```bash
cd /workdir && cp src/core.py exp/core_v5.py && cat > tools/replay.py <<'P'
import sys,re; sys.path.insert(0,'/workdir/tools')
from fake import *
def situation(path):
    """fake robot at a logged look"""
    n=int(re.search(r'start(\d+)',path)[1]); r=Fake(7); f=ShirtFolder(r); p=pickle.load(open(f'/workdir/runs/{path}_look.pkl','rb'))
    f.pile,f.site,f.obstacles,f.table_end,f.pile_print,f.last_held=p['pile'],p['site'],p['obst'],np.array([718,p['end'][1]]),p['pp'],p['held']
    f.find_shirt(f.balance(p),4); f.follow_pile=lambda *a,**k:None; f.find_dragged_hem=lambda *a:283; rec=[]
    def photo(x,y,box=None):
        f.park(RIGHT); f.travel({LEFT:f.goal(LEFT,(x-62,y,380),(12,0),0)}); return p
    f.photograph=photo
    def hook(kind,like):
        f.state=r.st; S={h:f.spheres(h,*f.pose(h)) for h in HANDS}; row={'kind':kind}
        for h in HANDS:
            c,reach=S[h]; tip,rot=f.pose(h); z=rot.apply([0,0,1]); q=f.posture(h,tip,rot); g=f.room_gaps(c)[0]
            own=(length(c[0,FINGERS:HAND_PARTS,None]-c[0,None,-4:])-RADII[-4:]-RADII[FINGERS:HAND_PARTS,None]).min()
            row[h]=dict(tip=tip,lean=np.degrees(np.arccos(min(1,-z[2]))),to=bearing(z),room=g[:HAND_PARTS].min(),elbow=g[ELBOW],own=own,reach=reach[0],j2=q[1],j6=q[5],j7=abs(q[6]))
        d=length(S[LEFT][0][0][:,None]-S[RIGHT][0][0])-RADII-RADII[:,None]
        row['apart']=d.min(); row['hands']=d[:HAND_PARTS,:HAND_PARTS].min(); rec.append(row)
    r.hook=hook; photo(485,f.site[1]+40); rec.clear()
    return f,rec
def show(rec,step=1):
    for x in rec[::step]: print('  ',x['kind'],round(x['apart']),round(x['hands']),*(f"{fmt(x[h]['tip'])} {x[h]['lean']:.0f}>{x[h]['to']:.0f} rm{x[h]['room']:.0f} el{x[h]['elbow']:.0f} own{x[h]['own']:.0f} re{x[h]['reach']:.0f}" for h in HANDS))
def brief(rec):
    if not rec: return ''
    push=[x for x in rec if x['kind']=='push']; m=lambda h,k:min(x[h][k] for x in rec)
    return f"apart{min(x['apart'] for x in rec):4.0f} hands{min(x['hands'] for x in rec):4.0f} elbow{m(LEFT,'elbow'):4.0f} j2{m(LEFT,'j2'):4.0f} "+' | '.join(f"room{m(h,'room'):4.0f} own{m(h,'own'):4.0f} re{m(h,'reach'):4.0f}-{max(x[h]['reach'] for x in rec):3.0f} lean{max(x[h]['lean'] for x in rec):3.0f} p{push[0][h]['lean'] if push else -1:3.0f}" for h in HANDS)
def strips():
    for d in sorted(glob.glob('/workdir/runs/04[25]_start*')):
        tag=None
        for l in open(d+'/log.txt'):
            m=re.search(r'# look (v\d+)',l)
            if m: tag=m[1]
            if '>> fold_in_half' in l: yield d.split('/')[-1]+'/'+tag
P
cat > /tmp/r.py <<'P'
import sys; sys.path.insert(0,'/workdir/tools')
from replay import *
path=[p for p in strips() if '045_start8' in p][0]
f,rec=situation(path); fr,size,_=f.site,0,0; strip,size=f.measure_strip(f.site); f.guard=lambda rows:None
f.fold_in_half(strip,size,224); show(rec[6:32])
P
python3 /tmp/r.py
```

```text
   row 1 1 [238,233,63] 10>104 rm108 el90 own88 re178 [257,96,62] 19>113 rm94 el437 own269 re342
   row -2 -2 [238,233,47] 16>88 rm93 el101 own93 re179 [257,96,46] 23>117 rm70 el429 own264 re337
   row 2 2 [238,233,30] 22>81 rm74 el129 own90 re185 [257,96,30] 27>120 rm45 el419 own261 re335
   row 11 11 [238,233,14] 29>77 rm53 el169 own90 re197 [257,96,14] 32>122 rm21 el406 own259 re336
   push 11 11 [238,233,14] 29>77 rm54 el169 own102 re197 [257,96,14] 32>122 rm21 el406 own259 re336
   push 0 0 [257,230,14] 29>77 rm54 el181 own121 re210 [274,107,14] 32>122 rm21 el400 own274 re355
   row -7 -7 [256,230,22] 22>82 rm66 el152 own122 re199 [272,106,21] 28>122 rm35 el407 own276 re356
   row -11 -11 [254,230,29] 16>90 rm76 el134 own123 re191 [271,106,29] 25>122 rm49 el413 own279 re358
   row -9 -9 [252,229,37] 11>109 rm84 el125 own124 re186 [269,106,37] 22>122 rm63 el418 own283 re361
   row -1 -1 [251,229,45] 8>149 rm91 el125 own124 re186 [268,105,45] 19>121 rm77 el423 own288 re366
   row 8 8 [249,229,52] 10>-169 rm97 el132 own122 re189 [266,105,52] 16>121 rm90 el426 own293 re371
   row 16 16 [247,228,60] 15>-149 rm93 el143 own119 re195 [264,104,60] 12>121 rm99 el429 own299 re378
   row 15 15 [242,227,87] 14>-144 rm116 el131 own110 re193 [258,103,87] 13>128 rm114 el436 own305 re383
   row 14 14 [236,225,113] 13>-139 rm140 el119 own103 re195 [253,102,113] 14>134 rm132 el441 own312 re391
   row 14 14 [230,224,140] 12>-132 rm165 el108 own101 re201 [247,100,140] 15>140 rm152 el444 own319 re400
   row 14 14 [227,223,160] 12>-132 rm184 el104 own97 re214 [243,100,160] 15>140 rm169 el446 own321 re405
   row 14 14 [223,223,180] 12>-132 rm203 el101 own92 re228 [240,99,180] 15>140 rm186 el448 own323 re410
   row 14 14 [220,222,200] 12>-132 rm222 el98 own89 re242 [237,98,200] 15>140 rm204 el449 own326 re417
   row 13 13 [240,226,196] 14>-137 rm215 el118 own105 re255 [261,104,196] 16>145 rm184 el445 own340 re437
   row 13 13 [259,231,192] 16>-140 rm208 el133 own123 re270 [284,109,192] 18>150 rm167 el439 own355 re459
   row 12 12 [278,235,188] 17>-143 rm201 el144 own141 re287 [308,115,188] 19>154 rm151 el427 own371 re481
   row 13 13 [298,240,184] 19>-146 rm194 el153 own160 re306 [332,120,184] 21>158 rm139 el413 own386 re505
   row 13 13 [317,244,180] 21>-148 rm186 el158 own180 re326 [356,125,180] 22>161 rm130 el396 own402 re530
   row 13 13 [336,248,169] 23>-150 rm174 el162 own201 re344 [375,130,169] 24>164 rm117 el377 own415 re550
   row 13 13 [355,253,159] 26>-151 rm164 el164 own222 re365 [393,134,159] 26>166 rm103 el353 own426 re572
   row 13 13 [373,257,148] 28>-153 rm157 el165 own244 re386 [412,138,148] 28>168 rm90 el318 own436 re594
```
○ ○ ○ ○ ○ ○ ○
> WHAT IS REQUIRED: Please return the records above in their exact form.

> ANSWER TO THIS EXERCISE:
```bash
cd /workdir && cp src/core.py exp/core_v5.py && cat > tools/replay.py <<'P'
import sys,re; sys.path.insert(0,'/workdir/tools')
from fake import *
def situation(path):
    """fake robot at a logged look"""
    n=int(re.search(r'start(\d+)',path)[1]); r=Fake(7); f=ShirtFolder(r); p=pickle.load(open(f'/workdir/runs/{path}_look.pkl','rb'))
    f.pile,f.site,f.obstacles,f.table_end,f.pile_print,f.last_held=p['pile'],p['site'],p['obst'],np.array([718,p['end'][1]]),p['pp'],p['held']
    f.find_shirt(f.balance(p),4); f.follow_pile=lambda *a,**k:None; f.find_dragged_hem=lambda *a:283; rec=[]
    def photo(x,y,box=None):
        f.park(RIGHT); f.travel({LEFT:f.goal(LEFT,(x-62,y,380),(12,0),0)}); return p
    f.photograph=photo
    def hook(kind,like):
        f.state=r.st; S={h:f.spheres(h,*f.pose(h)) for h in HANDS}; row={'kind':kind}
        for h in HANDS:
            c,reach=S[h]; tip,rot=f.pose(h); z=rot.apply([0,0,1]); q=f.posture(h,tip,rot); g=f.room_gaps(c)[0]
            own=(length(c[0,FINGERS:HAND_PARTS,None]-c[0,None,-4:])-RADII[-4:]-RADII[FINGERS:HAND_PARTS,None]).min()
            row[h]=dict(tip=tip,lean=np.degrees(np.arccos(min(1,-z[2]))),to=bearing(z),room=g[:HAND_PARTS].min(),elbow=g[ELBOW],own=own,reach=reach[0],j2=q[1],j6=q[5],j7=abs(q[6]))
        d=length(S[LEFT][0][0][:,None]-S[RIGHT][0][0])-RADII-RADII[:,None]
        row['apart']=d.min(); row['hands']=d[:HAND_PARTS,:HAND_PARTS].min(); rec.append(row)
    r.hook=hook; photo(485,f.site[1]+40); rec.clear()
    return f,rec
def show(rec,step=1):
    for x in rec[::step]: print('  ',x['kind'],round(x['apart']),round(x['hands']),*(f"{fmt(x[h]['tip'])} {x[h]['lean']:.0f}>{x[h]['to']:.0f} rm{x[h]['room']:.0f} el{x[h]['elbow']:.0f} own{x[h]['own']:.0f} re{x[h]['reach']:.0f}" for h in HANDS))
def brief(rec):
    if not rec: return ''
    push=[x for x in rec if x['kind']=='push']; m=lambda h,k:min(x[h][k] for x in rec)
    return f"apart{min(x['apart'] for x in rec):4.0f} hands{min(x['hands'] for x in rec):4.0f} elbow{m(LEFT,'elbow'):4.0f} j2{m(LEFT,'j2'):4.0f} "+' | '.join(f"room{m(h,'room'):4.0f} own{m(h,'own'):4.0f} re{m(h,'reach'):4.0f}-{max(x[h]['reach'] for x in rec):3.0f} lean{max(x[h]['lean'] for x in rec):3.0f} p{push[0][h]['lean'] if push else -1:3.0f}" for h in HANDS)
def strips():
    for d in sorted(glob.glob('/workdir/runs/04[25]_start*')):
        tag=None
        for l in open(d+'/log.txt'):
            m=re.search(r'# look (v\d+)',l)
            if m: tag=m[1]
            if '>> fold_in_half' in l: yield d.split('/')[-1]+'/'+tag
P
cat > /tmp/r.py <<'P'
import sys; sys.path.insert(0,'/workdir/tools')
from replay import *
path=[p for p in strips() if '045_start8' in p][0]
f,rec=situation(path); fr,size,_=f.site,0,0; strip,size=f.measure_strip(f.site); f.guard=lambda rows:None
f.fold_in_half(strip,size,224); show(rec[6:32])
P
python3 /tmp/r.py
```

```text
   row 1 1 [238,233,63] 10>104 rm108 el90 own88 re178 [257,96,62] 19>113 rm94 el437 own269 re342
   row -2 -2 [238,233,47] 16>88 rm93 el101 own93 re179 [257,96,46] 23>117 rm70 el429 own264 re337
   row 2 2 [238,233,30] 22>81 rm74 el129 own90 re185 [257,96,30] 27>120 rm45 el419 own261 re335
   row 11 11 [238,233,14] 29>77 rm53 el169 own90 re197 [257,96,14] 32>122 rm21 el406 own259 re336
   push 11 11 [238,233,14] 29>77 rm54 el169 own102 re197 [257,96,14] 32>122 rm21 el406 own259 re336
   push 0 0 [257,230,14] 29>77 rm54 el181 own121 re210 [274,107,14] 32>122 rm21 el400 own274 re355
   row -7 -7 [256,230,22] 22>82 rm66 el152 own122 re199 [272,106,21] 28>122 rm35 el407 own276 re356
   row -11 -11 [254,230,29] 16>90 rm76 el134 own123 re191 [271,106,29] 25>122 rm49 el413 own279 re358
   row -9 -9 [252,229,37] 11>109 rm84 el125 own124 re186 [269,106,37] 22>122 rm63 el418 own283 re361
   row -1 -1 [251,229,45] 8>149 rm91 el125 own124 re186 [268,105,45] 19>121 rm77 el423 own288 re366
   row 8 8 [249,229,52] 10>-169 rm97 el132 own122 re189 [266,105,52] 16>121 rm90 el426 own293 re371
   row 16 16 [247,228,60] 15>-149 rm93 el143 own119 re195 [264,104,60] 12>121 rm99 el429 own299 re378
   row 15 15 [242,227,87] 14>-144 rm116 el131 own110 re193 [258,103,87] 13>128 rm114 el436 own305 re383
   row 14 14 [236,225,113] 13>-139 rm140 el119 own103 re195 [253,102,113] 14>134 rm132 el441 own312 re391
   row 14 14 [230,224,140] 12>-132 rm165 el108 own101 re201 [247,100,140] 15>140 rm152 el444 own319 re400
   row 14 14 [227,223,160] 12>-132 rm184 el104 own97 re214 [243,100,160] 15>140 rm169 el446 own321 re405
   row 14 14 [223,223,180] 12>-132 rm203 el101 own92 re228 [240,99,180] 15>140 rm186 el448 own323 re410
   row 14 14 [220,222,200] 12>-132 rm222 el98 own89 re242 [237,98,200] 15>140 rm204 el449 own326 re417
   row 13 13 [240,226,196] 14>-137 rm215 el118 own105 re255 [261,104,196] 16>145 rm184 el445 own340 re437
   row 13 13 [259,231,192] 16>-140 rm208 el133 own123 re270 [284,109,192] 18>150 rm167 el439 own355 re459
   row 12 12 [278,235,188] 17>-143 rm201 el144 own141 re287 [308,115,188] 19>154 rm151 el427 own371 re481
   row 13 13 [298,240,184] 19>-146 rm194 el153 own160 re306 [332,120,184] 21>158 rm139 el413 own386 re505
   row 13 13 [317,244,180] 21>-148 rm186 el158 own180 re326 [356,125,180] 22>161 rm130 el396 own402 re530
   row 13 13 [336,248,169] 23>-150 rm174 el162 own201 re344 [375,130,169] 24>164 rm117 el377 own415 re550
   row 13 13 [355,253,159] 26>-151 rm164 el164 own222 re365 [393,134,159] 26>166 rm103 el353 own426 re572
   row 13 13 [373,257,148] 28>-153 rm157 el165 own244 re386 [412,138,148] 28>168 rm90 el318 own436 re594
```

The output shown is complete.